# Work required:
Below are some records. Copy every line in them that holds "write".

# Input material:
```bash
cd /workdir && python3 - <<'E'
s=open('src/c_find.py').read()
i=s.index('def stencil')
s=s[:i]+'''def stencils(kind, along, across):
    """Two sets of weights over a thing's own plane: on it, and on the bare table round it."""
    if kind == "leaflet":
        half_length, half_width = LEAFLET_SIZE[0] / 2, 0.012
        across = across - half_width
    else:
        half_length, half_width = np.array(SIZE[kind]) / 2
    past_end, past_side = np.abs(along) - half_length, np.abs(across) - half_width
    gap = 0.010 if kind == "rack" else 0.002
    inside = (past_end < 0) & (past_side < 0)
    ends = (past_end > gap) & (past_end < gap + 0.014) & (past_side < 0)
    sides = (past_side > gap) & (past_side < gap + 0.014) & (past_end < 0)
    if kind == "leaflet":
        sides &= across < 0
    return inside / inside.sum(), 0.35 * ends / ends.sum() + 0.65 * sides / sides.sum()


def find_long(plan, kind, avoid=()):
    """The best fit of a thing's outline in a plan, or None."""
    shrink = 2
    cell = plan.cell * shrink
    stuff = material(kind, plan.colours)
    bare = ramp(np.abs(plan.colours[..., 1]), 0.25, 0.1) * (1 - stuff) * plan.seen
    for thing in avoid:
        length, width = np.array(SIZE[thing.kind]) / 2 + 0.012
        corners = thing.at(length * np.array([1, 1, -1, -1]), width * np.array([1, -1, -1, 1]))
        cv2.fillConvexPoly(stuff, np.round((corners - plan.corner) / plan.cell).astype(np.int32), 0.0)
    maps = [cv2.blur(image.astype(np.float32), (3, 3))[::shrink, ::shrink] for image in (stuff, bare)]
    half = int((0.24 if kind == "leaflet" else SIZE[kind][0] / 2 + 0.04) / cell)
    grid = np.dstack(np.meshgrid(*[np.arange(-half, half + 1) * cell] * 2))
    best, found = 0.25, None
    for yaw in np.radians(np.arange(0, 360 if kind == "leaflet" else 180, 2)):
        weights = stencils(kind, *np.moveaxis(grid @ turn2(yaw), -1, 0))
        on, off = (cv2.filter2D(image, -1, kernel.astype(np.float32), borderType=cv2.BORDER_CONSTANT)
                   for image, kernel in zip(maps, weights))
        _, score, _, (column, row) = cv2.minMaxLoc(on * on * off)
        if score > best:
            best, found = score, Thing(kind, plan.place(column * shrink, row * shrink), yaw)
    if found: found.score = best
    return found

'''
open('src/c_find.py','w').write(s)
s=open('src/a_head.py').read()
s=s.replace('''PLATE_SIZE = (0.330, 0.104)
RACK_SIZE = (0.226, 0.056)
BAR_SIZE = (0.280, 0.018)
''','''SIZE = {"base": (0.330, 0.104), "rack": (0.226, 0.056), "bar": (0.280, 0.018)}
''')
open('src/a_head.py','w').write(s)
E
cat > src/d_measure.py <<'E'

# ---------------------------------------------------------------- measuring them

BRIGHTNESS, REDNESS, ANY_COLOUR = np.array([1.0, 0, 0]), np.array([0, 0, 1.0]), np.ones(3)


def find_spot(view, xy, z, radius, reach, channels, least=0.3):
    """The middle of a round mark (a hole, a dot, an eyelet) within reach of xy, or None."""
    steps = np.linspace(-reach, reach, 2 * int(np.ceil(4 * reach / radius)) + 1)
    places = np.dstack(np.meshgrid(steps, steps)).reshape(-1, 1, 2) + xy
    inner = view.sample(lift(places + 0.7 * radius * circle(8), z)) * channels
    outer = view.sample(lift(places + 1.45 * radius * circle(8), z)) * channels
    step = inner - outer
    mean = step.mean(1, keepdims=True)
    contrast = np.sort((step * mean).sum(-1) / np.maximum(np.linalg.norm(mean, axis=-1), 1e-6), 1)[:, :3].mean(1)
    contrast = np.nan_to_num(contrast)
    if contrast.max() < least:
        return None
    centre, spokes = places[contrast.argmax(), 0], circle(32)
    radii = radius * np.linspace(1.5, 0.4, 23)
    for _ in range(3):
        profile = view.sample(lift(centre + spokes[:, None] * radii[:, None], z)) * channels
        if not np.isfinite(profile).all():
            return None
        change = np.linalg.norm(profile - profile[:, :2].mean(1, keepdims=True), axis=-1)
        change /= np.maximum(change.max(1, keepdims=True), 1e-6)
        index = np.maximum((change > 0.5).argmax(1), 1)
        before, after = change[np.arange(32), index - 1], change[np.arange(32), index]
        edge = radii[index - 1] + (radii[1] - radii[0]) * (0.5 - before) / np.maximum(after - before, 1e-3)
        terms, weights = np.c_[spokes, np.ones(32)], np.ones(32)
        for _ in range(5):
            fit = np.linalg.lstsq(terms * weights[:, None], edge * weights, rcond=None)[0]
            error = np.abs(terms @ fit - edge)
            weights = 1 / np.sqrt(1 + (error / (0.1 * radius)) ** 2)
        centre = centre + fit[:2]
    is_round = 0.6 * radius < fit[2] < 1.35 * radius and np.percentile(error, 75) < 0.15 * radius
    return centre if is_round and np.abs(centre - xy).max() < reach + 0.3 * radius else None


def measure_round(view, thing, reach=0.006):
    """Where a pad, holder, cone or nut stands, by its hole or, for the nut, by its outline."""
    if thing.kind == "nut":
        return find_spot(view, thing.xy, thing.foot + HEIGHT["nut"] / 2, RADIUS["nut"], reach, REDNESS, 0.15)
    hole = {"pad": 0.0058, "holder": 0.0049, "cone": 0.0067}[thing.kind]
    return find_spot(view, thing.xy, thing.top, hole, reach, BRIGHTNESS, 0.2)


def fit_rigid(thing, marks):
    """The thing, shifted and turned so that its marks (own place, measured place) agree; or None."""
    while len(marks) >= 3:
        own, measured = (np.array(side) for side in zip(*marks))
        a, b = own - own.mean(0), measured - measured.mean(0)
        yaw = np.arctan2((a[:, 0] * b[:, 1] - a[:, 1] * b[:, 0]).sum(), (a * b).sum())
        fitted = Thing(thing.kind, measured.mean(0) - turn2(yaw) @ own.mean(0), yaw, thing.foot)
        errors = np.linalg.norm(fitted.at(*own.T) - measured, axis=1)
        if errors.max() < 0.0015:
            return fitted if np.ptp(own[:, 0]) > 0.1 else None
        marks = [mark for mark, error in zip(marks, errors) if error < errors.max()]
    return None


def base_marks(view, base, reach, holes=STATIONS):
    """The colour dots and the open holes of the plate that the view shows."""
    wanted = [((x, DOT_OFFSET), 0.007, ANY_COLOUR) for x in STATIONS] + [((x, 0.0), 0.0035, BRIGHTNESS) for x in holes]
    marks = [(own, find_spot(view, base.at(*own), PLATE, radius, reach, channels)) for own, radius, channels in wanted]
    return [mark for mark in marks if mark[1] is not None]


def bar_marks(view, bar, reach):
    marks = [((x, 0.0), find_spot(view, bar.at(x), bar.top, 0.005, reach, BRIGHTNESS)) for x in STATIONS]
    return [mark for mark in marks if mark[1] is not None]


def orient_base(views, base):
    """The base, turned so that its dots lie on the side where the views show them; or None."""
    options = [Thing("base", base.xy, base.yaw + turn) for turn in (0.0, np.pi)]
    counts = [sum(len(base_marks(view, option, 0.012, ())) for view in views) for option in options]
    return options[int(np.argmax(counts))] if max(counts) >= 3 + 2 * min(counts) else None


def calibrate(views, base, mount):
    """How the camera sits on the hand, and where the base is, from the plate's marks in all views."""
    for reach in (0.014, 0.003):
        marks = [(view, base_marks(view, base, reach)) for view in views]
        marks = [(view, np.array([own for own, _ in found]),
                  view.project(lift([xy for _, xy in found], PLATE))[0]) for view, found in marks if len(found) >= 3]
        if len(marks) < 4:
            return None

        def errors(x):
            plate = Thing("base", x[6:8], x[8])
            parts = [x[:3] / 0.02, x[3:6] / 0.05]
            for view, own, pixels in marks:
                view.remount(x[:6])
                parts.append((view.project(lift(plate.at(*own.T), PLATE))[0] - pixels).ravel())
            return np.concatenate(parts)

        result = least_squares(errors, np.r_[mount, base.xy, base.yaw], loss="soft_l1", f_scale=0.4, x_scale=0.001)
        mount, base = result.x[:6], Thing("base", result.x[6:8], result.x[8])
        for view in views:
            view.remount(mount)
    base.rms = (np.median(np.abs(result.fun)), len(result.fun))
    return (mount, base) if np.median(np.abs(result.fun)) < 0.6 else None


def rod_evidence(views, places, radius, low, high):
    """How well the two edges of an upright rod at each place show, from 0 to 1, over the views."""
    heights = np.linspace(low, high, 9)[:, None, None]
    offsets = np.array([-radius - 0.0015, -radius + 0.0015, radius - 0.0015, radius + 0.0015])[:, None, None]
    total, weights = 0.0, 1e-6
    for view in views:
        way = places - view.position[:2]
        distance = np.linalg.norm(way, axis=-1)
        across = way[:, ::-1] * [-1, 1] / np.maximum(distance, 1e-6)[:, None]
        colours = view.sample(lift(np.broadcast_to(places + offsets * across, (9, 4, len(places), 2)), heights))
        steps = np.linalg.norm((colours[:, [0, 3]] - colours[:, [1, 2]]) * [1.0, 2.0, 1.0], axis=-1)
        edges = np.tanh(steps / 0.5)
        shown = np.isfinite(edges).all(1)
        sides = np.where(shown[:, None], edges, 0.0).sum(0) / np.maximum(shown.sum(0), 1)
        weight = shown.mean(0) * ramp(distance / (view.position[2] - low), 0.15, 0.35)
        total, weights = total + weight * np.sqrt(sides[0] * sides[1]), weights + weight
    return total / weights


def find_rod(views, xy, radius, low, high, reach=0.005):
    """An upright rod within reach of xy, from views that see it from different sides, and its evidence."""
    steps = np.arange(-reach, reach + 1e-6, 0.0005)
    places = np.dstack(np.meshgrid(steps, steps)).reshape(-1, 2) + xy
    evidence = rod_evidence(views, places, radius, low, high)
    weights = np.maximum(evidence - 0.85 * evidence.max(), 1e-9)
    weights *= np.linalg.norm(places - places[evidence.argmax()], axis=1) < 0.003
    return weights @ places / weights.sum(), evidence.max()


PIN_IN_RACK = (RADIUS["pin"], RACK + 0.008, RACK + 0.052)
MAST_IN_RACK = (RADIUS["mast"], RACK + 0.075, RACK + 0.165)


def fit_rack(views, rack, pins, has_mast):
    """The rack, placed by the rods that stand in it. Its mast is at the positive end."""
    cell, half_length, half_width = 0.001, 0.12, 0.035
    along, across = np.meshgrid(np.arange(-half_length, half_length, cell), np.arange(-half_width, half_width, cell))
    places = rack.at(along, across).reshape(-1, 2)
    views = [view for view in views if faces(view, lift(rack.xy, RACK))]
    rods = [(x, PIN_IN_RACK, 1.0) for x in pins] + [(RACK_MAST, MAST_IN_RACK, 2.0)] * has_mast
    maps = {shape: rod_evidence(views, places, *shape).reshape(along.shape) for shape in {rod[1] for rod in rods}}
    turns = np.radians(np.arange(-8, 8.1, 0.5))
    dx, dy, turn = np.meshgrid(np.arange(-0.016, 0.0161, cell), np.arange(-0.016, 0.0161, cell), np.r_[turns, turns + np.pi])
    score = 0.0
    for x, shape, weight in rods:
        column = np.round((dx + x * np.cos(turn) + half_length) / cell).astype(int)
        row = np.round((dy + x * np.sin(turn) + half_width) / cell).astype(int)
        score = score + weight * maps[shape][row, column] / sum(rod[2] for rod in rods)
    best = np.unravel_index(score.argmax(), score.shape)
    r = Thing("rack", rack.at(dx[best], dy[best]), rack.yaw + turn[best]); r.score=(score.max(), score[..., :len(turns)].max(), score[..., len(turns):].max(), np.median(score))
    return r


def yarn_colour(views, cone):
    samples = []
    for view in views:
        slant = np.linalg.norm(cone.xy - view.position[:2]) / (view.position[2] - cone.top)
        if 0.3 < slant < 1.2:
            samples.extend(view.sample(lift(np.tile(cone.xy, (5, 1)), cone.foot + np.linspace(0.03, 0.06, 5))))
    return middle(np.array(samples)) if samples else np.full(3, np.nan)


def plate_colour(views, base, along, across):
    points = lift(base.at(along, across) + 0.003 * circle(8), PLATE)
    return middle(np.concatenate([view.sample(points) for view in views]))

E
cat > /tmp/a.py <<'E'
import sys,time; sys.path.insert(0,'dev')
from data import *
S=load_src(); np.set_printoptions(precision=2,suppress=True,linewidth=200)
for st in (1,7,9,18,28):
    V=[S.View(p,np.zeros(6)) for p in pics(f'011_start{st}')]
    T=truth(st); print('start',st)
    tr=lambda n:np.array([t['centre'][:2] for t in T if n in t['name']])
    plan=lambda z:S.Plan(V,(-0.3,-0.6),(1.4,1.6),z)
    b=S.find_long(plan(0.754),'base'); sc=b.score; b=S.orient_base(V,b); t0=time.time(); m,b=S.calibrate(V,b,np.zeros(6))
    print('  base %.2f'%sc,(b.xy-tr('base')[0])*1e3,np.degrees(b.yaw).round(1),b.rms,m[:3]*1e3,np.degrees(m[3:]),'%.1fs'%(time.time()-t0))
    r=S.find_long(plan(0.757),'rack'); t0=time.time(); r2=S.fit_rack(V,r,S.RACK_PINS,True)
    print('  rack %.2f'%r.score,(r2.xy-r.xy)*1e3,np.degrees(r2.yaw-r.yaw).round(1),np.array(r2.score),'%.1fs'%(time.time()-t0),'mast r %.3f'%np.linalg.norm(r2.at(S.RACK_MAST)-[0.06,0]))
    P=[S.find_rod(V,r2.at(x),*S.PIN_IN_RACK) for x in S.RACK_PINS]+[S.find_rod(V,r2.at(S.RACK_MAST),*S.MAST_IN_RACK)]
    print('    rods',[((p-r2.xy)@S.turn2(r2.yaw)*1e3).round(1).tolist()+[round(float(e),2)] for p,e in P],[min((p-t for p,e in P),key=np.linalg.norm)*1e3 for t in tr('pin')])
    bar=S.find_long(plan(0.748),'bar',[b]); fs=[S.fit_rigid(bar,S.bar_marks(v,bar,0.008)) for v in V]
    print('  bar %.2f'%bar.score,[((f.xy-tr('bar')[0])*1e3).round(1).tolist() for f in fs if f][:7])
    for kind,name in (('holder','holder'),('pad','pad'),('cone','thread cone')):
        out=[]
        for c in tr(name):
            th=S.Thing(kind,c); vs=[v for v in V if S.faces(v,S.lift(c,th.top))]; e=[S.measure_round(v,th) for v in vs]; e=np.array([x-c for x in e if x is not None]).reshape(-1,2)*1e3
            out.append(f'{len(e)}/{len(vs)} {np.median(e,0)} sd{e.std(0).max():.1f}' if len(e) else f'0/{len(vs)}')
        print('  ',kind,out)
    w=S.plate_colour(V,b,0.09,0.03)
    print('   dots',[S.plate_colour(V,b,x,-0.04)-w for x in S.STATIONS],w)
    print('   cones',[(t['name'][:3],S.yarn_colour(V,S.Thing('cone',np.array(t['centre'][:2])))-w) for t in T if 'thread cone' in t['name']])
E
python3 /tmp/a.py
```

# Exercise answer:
open('src/c_find.py','w').write(s)
open('src/a_head.py','w').write(s)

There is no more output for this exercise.